In the file examples.py, it can be found how these formulas are generated, and they can be taken as a reference for creating new formulas. To create a new formula, the same protocol can be followed: we can create a tuple of tuples, where each of these tuples symbolize a clause, and each element of these tuples represent a literal, either in positive form with \(\mathtt {x[i]}\) or in negative form with \(\mathtt {xb[i]}\), where \(\mathtt {i}\) is the variable being used. Therefore, following the format of the examples, the formula

$$\begin{aligned} \varphi \equiv \exists x_{1} \forall x_{2} \exists x_{3} (x_{1} \vee \lnot x_{2}) \wedge (\lnot x_{1} \vee \lnot x_{2} \vee x_{3}) \wedge (x_{2} \vee \lnot x_{3}) \end{aligned}$$

could be represented by

$$\begin{aligned} \mathtt {formula = (('x[1]', 'xb[2]'), ('xb[1]', 'xb[2]', 'x[3]'), ('x[2]', 'xb[3]'))}. \end{aligned}$$

It can be directly simulated by \(\mathtt {python\ main.py}\), and the result will be directly shown in the screen since the compute function will show the contents of the environment.

5 Conclusions and future work

In this work, a result concerning evolutional symport/antiport rules has been improved, in the sense that no evolution is needed in these kinds of rules while using creation rules. While in the previous work, a solution based on a family of P systems from \(\widehat{\mathcal {CCEC}}(1,1)\) was detailed, in this work, we restrict the number of objects used in a symport/antiport rule to one; that is, to P systems from \(\widehat{\mathcal {C}\mathcal {C}\mathcal {C}(1)}\). This is a demonstration of the power of creation rules, showing that rules with a minimal number of objects in symport/antiport rules is enough to reach presumed efficiency. The use of division rules and separation rules with this length of symport/antiport rules gives P systems the power to efficiently solve only problems from P.
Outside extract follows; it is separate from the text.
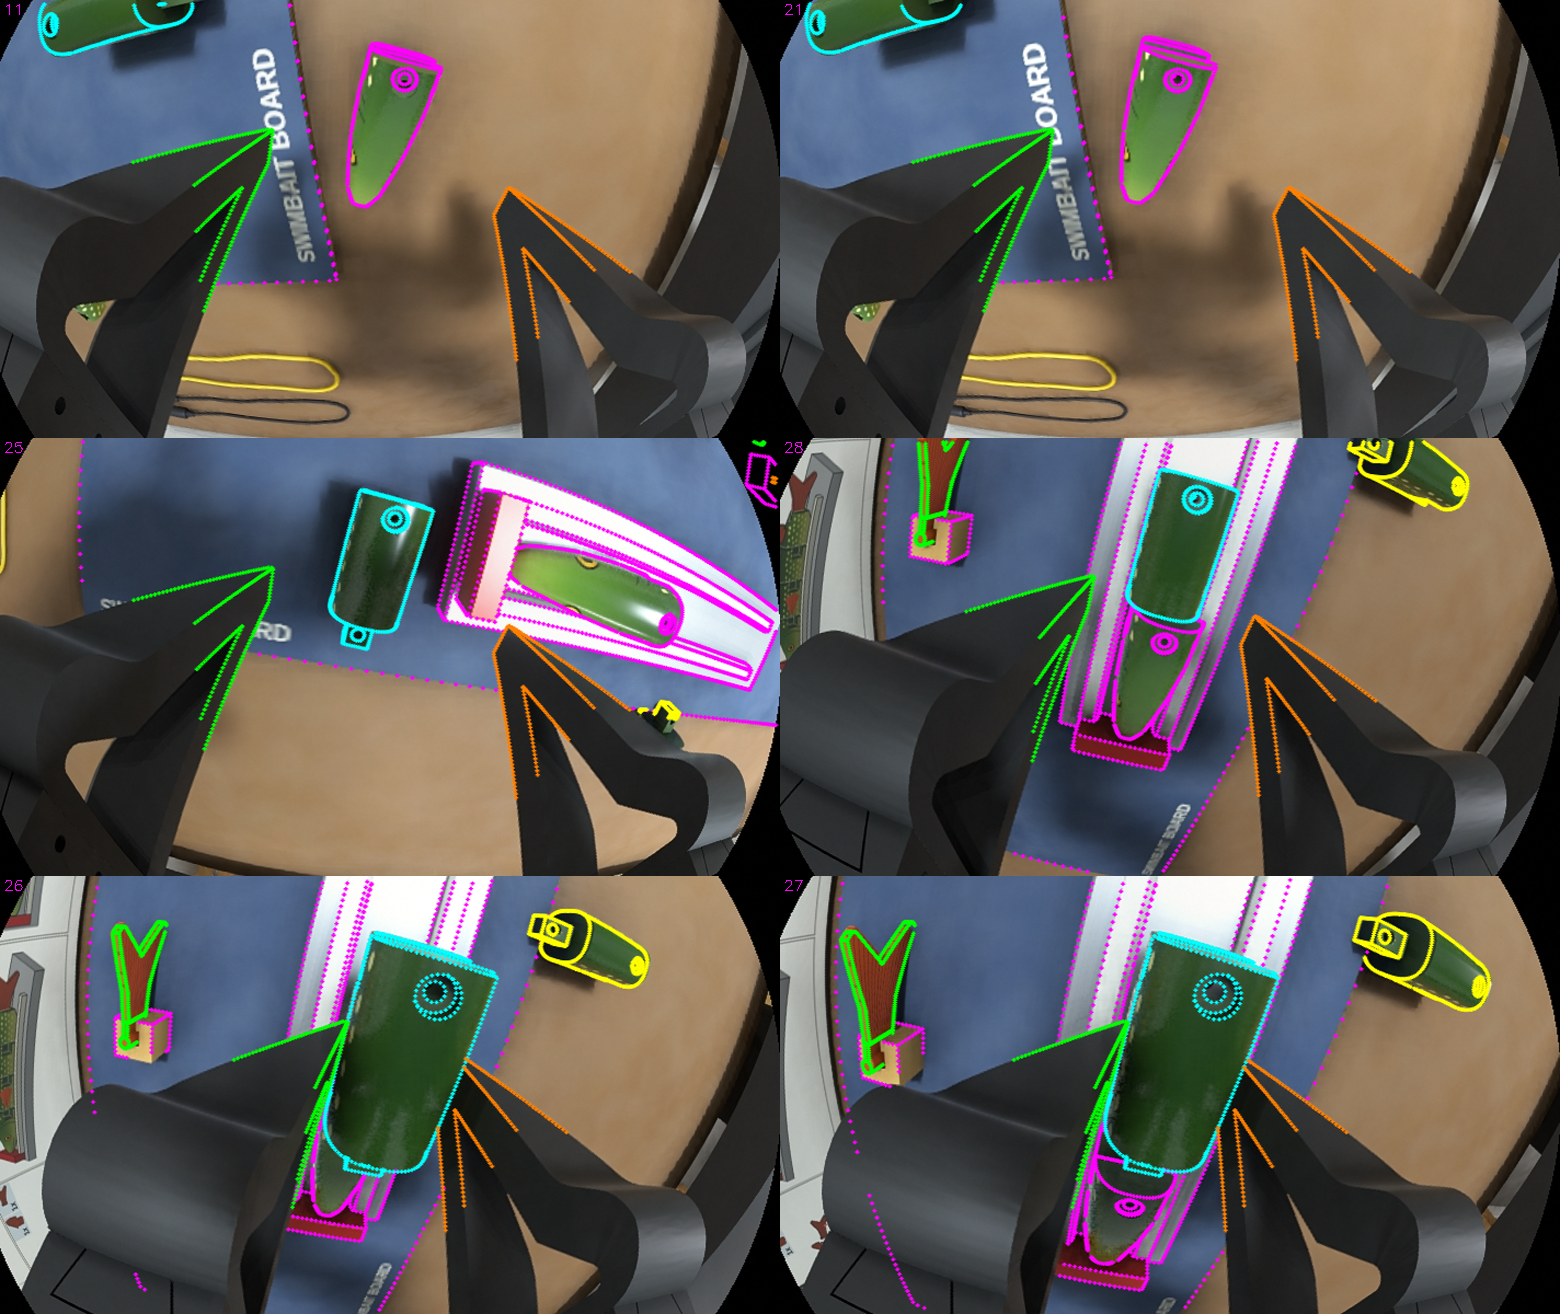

From the beginning, creation rules have been only used in cell P systems, because of the biological inspiration of the use of parts of a membrane to create a new membrane within it, but using creation rules in tissue P systems, where new cells would be created in the environment, and not in the cell itself, would be an interesting research line. In this case, the implementation and use of a simulator has helped to correct some errors in the design, showing the advantages of using them as research assistants. The non-evolutive nature of symport/antiport rules are an improvement with respect to their evolutional counterparts, since in the simulator, no changes of these objects must be taken into account, then the same objects will be moved throughout the whole system, except for the ones created when using creation rules.